Climate Mitigation Plan contains critical actions, but fails to address social justice
We’re getting smoke signals about the urgency of climate change. Many of us thought the climate predictions for our corner of the country were bearable: We could live with drier, hotter summers and wetter winters.
Sure, we worry about our oysters as the ocean becomes more acidic, and we are preparing for some sea level rise. But our provincial sensibility didn’t take into account that when California burns, we inhale its catastrophe. And that’s just the beginning of the effects we will feel from outside our own blessed little bioregion. Disruptions to our food and wine supply may be next.
So the call for public comment on the draft Thurston Climate Mitigation Plan is timely.

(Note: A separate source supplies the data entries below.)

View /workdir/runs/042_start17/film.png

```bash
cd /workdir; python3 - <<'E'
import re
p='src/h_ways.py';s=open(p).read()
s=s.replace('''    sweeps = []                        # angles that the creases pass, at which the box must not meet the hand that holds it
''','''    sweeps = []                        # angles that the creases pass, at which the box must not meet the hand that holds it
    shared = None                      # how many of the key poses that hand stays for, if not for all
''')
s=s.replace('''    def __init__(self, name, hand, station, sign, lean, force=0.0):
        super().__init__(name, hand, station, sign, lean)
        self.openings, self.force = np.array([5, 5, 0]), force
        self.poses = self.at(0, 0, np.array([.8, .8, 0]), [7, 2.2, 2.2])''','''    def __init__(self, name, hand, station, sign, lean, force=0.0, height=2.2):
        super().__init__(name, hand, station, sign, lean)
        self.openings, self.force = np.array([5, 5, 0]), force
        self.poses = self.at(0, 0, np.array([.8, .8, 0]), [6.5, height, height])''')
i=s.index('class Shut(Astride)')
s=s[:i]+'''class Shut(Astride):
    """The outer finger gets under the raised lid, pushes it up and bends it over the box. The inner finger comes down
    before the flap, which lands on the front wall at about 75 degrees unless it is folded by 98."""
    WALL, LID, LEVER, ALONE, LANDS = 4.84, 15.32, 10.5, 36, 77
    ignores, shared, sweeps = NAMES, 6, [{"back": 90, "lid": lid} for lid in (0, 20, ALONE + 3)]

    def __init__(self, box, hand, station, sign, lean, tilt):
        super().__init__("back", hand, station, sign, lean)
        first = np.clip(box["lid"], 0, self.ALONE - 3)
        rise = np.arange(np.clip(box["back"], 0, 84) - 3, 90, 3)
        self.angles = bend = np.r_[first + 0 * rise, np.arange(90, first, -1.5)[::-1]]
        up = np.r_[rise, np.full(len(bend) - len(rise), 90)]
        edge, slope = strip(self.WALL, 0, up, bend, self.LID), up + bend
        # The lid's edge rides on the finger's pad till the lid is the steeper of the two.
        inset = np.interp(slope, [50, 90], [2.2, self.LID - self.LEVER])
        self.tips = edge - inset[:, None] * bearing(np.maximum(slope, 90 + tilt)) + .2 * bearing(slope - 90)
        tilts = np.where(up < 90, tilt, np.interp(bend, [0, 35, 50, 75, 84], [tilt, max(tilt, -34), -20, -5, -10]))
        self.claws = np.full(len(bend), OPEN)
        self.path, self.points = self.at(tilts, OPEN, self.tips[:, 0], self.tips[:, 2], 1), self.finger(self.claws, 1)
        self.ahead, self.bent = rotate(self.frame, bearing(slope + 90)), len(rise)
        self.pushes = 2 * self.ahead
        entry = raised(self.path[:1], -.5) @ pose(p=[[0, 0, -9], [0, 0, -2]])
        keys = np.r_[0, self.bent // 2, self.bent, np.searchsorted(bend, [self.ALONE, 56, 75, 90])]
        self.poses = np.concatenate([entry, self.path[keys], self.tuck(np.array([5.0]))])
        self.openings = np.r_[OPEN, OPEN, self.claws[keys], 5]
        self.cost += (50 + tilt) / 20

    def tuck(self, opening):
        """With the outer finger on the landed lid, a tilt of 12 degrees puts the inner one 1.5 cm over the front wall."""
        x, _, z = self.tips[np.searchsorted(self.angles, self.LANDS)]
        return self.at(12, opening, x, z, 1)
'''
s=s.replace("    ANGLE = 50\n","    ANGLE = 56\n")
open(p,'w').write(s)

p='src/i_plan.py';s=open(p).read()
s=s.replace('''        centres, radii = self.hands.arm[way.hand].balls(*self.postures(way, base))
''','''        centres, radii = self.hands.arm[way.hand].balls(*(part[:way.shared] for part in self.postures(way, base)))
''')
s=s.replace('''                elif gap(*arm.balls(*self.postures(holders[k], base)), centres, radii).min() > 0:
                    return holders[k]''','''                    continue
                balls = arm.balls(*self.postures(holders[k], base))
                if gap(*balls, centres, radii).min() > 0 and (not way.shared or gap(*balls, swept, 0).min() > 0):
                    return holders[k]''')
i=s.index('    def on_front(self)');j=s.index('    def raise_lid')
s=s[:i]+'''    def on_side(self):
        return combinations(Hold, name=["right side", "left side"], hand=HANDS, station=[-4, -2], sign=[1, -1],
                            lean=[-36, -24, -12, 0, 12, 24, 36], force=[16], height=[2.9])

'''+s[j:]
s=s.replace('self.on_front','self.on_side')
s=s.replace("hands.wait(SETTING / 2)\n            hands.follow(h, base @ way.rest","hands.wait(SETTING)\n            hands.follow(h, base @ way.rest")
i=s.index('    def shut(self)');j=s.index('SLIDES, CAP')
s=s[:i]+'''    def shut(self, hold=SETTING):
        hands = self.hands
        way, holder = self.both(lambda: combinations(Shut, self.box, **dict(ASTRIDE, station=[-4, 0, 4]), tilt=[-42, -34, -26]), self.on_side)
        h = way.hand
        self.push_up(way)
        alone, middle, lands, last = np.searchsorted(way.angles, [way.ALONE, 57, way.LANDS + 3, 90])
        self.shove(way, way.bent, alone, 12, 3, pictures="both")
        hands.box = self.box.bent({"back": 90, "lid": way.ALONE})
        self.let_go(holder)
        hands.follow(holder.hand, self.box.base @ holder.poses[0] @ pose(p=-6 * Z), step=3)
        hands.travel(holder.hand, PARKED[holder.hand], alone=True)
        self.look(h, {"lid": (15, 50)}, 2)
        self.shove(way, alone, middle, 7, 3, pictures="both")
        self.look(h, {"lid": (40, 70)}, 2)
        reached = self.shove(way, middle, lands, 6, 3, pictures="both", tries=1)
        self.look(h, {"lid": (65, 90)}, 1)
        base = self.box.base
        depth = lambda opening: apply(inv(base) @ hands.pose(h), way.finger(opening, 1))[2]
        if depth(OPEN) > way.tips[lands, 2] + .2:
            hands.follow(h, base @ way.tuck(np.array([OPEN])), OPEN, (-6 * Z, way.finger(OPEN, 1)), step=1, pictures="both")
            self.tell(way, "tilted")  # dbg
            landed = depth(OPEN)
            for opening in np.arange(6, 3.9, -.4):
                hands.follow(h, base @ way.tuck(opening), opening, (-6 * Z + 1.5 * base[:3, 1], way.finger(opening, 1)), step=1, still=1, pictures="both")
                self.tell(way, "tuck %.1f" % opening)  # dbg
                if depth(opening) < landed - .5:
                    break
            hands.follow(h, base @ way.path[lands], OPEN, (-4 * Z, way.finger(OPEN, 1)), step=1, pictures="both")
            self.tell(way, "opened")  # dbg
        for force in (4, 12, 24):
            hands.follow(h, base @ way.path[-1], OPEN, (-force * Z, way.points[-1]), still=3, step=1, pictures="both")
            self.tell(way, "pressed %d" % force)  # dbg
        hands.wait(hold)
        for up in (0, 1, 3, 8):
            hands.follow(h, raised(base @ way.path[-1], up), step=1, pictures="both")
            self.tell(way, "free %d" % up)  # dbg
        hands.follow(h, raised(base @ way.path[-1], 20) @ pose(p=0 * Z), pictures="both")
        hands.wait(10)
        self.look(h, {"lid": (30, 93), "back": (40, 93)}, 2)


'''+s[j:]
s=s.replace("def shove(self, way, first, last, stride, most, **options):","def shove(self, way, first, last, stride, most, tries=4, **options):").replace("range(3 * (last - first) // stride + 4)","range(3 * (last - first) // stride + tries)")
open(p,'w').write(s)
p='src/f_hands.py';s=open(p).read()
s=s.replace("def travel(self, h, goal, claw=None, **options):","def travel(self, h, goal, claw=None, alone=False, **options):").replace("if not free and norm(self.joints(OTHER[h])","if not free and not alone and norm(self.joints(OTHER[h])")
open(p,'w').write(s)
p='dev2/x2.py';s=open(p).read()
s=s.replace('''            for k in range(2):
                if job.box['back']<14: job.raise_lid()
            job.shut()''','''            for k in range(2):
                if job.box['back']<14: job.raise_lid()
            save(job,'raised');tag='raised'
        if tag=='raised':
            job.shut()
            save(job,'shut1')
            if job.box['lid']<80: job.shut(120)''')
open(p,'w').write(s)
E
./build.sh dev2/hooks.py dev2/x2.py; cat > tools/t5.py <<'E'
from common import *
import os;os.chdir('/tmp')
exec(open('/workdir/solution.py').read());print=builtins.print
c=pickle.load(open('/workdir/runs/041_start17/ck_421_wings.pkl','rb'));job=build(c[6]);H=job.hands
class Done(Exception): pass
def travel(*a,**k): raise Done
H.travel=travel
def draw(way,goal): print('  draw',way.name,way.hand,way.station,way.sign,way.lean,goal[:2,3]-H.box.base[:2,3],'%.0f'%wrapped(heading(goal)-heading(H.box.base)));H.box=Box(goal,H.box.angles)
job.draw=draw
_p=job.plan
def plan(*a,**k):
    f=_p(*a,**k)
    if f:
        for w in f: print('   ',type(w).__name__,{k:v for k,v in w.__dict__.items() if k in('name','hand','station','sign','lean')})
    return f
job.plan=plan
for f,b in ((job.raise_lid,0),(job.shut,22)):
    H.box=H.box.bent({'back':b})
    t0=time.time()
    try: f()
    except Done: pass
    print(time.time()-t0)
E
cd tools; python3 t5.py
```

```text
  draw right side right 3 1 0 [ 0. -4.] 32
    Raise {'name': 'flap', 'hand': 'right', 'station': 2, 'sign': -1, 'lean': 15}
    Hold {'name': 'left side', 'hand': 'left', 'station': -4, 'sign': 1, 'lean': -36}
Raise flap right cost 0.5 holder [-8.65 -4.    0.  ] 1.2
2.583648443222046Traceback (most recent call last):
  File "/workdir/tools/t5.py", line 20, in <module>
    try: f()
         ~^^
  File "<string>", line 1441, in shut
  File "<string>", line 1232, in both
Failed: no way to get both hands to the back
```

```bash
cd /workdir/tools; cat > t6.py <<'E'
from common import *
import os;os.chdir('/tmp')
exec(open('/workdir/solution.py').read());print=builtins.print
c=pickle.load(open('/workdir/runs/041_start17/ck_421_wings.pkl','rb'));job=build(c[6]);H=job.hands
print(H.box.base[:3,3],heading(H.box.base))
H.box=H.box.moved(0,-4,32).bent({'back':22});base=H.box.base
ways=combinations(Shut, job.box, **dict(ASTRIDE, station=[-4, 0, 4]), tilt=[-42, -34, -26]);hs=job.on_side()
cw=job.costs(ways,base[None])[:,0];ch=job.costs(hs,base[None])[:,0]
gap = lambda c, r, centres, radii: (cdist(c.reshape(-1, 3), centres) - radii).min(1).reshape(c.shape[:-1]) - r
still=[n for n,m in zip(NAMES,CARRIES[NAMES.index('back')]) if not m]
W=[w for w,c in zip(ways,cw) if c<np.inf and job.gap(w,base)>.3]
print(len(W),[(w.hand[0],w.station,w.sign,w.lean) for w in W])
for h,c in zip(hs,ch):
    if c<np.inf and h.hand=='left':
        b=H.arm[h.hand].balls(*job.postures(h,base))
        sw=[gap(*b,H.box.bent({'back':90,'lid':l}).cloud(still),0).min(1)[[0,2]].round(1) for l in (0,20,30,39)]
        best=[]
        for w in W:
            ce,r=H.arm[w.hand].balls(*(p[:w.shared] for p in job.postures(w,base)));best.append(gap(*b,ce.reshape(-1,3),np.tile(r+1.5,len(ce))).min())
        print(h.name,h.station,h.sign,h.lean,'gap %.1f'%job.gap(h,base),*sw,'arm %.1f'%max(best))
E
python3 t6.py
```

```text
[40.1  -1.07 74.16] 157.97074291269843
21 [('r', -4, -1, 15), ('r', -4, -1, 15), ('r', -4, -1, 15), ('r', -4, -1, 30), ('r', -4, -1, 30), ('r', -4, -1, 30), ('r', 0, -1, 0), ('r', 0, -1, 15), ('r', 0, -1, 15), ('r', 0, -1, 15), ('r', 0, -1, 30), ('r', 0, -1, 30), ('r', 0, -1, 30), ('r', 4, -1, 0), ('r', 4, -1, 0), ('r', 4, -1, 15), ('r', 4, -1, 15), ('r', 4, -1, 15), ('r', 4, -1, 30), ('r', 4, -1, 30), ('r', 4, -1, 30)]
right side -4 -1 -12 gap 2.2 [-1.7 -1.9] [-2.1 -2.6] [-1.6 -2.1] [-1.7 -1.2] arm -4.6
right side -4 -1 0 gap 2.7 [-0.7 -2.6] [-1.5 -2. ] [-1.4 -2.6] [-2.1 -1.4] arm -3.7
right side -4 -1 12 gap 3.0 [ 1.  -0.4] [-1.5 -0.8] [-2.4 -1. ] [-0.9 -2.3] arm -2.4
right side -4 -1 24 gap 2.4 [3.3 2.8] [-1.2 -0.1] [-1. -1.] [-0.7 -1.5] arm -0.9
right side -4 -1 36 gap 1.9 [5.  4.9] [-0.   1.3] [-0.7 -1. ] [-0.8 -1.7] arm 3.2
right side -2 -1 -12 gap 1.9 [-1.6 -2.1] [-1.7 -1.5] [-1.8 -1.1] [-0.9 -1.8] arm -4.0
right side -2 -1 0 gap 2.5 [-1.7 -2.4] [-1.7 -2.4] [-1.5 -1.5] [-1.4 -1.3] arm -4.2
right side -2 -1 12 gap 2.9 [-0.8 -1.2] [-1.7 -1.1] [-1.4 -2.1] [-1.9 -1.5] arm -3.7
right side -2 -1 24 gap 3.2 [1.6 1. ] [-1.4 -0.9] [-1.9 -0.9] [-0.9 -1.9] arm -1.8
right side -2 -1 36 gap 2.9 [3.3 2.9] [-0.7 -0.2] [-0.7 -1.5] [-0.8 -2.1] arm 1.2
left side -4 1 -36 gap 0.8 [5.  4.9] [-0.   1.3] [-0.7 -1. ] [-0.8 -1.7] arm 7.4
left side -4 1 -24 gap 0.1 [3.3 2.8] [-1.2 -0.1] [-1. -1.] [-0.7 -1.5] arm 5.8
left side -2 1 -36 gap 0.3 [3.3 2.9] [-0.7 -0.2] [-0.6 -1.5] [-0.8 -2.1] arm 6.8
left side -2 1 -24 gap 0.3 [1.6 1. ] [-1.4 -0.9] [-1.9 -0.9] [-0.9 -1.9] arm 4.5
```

Over two years in the making, it’s based on five big ideas: Green our electrical grid, shift away from fossil fuels, live lighter, store carbon in plants and soil, and build local expertise to develop a green economy.
The plan inspires respect for its authors and participating community leaders. The Thurston Regional Planning Council (TRPC) was tapped by the cities of Olympia, Lacey and Tumwater and Thurston County to produce it. Both the draft plan and an online summary are now available on TRPC’s website.
The plan also inspires respect for the planning profession, which Alison Osterberg, the Project Manager and Senior Planner at TRPC, represents with distinction. Planners are the public’s paid visionaries, empowered to imagine a better future and map out a plan to get there. They corral competing interests in pursuit of the common good. And they are trained to be thorough and careful, and to think clearly. All of that is reflected in this draft plan.
But there is one major omission. The plan calls for “equitable distribution of costs and benefits.” It offers repeated calls to target programs to benefit disadvantaged groups. In the small print, a bullet point calls out the need to “further understand and address social equity issues related to climate change.” In our view, that’s the line that reveals its blind spot. “Further understanding social equity issues” should have been an integral part of the planning process from day one.
In the entire climate debate, and in the environmental movement generally, people of color and low-income people tend to be left out and left behind. Until achieving equity is raised to the same priority as addressing climate change, climate mitigation efforts – vital as they are – will tend to perpetuate rather than redress the systemic racism and income inequality that plague our nation. Black people and other people of color are over-represented among low-income people, and the plan appears to be blind to the racial implications of that.
If our local climate plan truly made equity an integral goal of climate mitigation initiatives, it might be the first in the country to do so. That would be a source of immense pride for our county and our communities, and a model others could emulate.
Fully including the needs of low-income people – including Blacks, immigrants, and other communities of color – would also call people in those communities into the conversation about climate change and environmental preservation. That itself would strengthen the momentum to mitigate climate change. And it would acknowledge that those communities own the future equally with everyone else.
To its credit, TRPC is taking the public’s comments on the draft plan seriously. Executive Director Marc Daily said, “If we get a lot of comments about equity, that would tell us a lot about whether this is a core value across our region.”
The public comment period on the draft plan is open until Oct. 16, and there are online open houses on Oct. 14 and on Oct. 16.
So here’s our public comment: We hope for a plan where racial justice and income inequality rate deeper thinking, and a major category — a chapter or at the very least a sub-chapter heading. A good start would be to pull all the scattered mentions of equity into a single place so we can see what they add up to, and what is missing. We know, for example, that energy efficiency measures that drive up the cost of housing have a disproportionate impact on low-income people. We don’t see a solution to that problem in the draft plan.
Leaving income inequality and racism out of the conversation about any major area of public policy is all it takes to keep things as they are: unequal, painful, stuck in a place that’s not sustainable. We’ve settled for that for far too long. Racial justice and income inequality need to be at the center of all our conversations about how we create a sustainable society.